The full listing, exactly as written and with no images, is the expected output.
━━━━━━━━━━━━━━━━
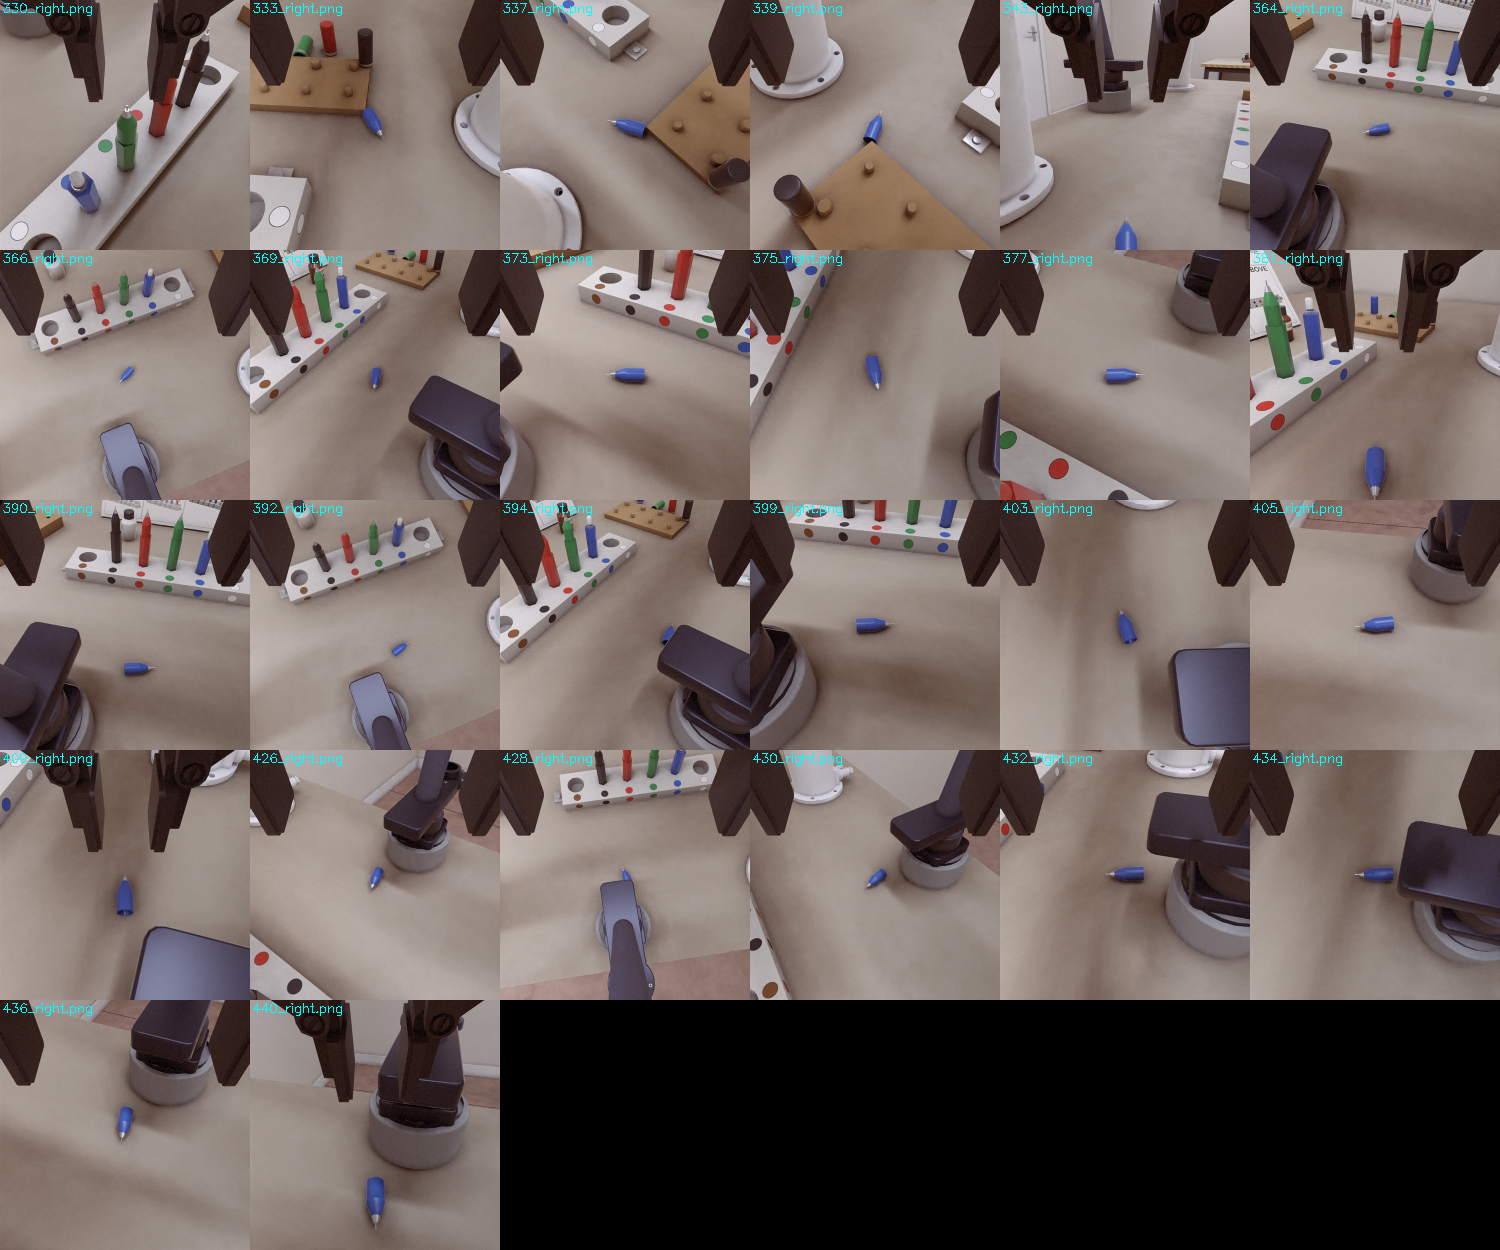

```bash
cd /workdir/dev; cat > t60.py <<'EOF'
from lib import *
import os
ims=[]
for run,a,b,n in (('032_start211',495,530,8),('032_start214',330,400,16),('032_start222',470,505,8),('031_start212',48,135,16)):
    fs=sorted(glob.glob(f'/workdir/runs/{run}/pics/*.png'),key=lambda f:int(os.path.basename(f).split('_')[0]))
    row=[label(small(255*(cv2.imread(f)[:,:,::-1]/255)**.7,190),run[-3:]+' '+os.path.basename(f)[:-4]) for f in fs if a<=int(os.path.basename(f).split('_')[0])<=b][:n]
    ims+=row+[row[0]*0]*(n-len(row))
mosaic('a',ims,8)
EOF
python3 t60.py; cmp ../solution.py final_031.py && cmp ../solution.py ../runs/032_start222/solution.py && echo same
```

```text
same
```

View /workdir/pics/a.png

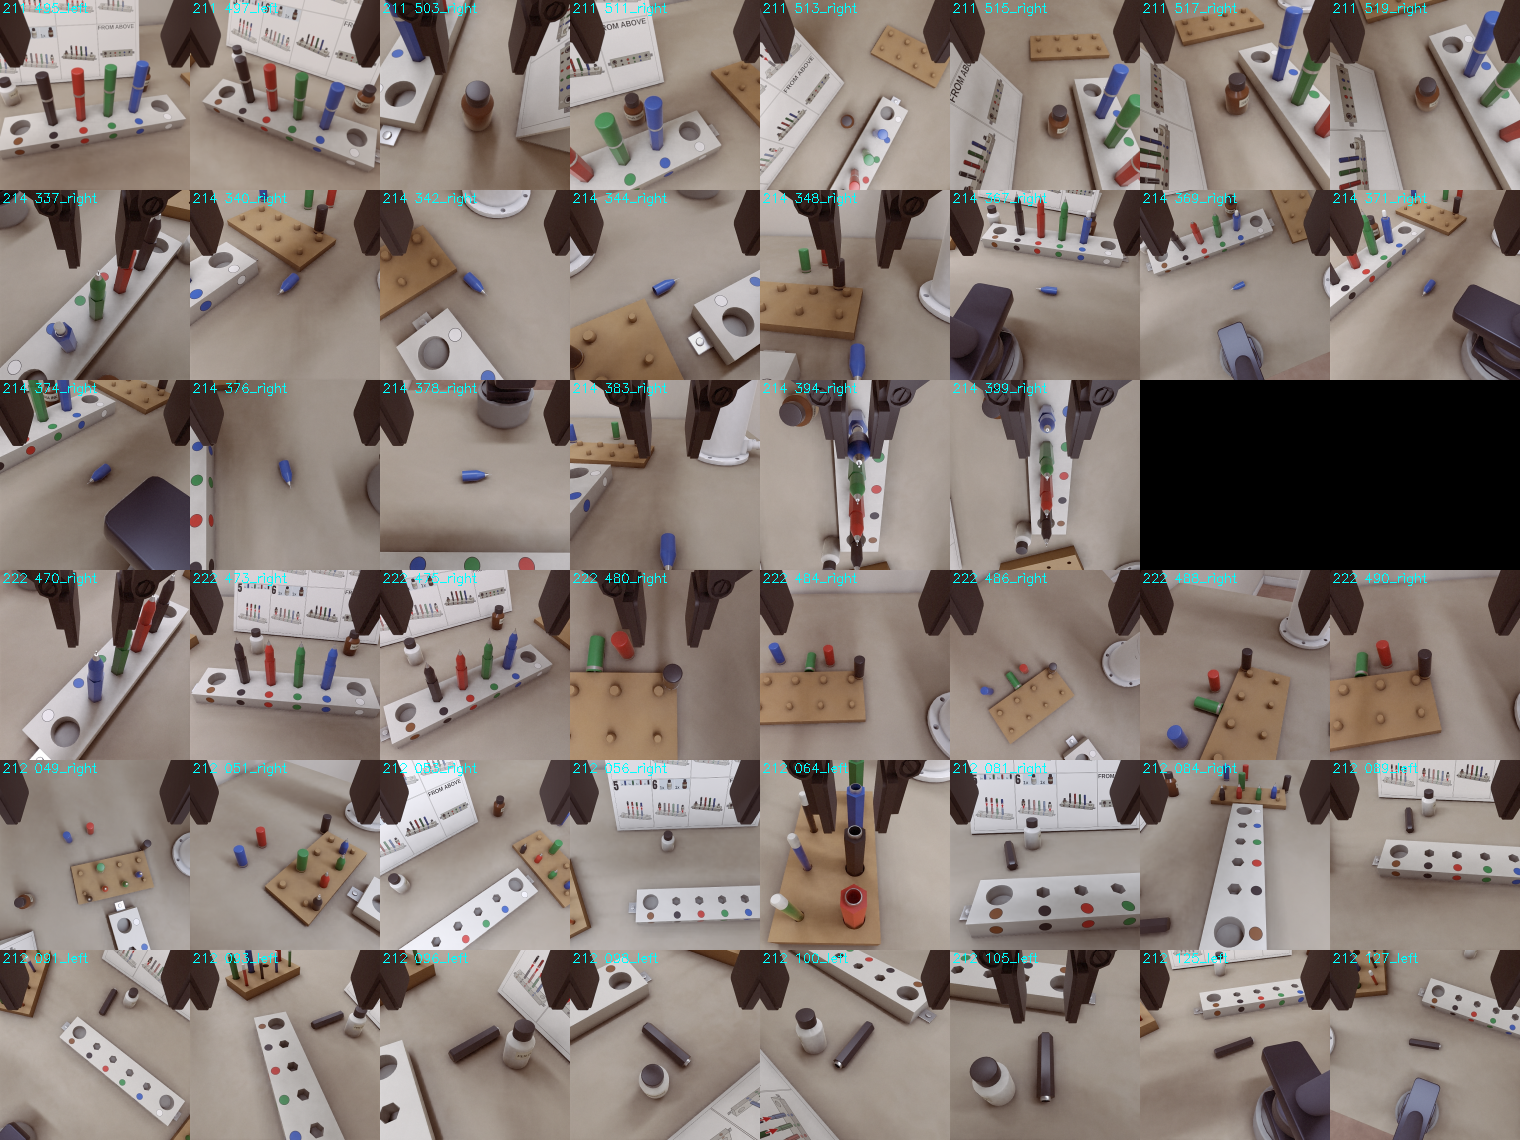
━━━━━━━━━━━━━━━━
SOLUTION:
```bash
cd /workdir/dev; cat > t60.py <<'EOF'
from lib import *
import os
ims=[]
for run,a,b,n in (('032_start211',495,530,8),('032_start214',330,400,16),('032_start222',470,505,8),('031_start212',48,135,16)):
    fs=sorted(glob.glob(f'/workdir/runs/{run}/pics/*.png'),key=lambda f:int(os.path.basename(f).split('_')[0]))
    row=[label(small(255*(cv2.imread(f)[:,:,::-1]/255)**.7,190),run[-3:]+' '+os.path.basename(f)[:-4]) for f in fs if a<=int(os.path.basename(f).split('_')[0])<=b][:n]
    ims+=row+[row[0]*0]*(n-len(row))
mosaic('a',ims,8)
EOF
python3 t60.py; cmp ../solution.py final_031.py && cmp ../solution.py ../runs/032_start222/solution.py && echo same
```

```text
same
```

View /workdir/pics/a.png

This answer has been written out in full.